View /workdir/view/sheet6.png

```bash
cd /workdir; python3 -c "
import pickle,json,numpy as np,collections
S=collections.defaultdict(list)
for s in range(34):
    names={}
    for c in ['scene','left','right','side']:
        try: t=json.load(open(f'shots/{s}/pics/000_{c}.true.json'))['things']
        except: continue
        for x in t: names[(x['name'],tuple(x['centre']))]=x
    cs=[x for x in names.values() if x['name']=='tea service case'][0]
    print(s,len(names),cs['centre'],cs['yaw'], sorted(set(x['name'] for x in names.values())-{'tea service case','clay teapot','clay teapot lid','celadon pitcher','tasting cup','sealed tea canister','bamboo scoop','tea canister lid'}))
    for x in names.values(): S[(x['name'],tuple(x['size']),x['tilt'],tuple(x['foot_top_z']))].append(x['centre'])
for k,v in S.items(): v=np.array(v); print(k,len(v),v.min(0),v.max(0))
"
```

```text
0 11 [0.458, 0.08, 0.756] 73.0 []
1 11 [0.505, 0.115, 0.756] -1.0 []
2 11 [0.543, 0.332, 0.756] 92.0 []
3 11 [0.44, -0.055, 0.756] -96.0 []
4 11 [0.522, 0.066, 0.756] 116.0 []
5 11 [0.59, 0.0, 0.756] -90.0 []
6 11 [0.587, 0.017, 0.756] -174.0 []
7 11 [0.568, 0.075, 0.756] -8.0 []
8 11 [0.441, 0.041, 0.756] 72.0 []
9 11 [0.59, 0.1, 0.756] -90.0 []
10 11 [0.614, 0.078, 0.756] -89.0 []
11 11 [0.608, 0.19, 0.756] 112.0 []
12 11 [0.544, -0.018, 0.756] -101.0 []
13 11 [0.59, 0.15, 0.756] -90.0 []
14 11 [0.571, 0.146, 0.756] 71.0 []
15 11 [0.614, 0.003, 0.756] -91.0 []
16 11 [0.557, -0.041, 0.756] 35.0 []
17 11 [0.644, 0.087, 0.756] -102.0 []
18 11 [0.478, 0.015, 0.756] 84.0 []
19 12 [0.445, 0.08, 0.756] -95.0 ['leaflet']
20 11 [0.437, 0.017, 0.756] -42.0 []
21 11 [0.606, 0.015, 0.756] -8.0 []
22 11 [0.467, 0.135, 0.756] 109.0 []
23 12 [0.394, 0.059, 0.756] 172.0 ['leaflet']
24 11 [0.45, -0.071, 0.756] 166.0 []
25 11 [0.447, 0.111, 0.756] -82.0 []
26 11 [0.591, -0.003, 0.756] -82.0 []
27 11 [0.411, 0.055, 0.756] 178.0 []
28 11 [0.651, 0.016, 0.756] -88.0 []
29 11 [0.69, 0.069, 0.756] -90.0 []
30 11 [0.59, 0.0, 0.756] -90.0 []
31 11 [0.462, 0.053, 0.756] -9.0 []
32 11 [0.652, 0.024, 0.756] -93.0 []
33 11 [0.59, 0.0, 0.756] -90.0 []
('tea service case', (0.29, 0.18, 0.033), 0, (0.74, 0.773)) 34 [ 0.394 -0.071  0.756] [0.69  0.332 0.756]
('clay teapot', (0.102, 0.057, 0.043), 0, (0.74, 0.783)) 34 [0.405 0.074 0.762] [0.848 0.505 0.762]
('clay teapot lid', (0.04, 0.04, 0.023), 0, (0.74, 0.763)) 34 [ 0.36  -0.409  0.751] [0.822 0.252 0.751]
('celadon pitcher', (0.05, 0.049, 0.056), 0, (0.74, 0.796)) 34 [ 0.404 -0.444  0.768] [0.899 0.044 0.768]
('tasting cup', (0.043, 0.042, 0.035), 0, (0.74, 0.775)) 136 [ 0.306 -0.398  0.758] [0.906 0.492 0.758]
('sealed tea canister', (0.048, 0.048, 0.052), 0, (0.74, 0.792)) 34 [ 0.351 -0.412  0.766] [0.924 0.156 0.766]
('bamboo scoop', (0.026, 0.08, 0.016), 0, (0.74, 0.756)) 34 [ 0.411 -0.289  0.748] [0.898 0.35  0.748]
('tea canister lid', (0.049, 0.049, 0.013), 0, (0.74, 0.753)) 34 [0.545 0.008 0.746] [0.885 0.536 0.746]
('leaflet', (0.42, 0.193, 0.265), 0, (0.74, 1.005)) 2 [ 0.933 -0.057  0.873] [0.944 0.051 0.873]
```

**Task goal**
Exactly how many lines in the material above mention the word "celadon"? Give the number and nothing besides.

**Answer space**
2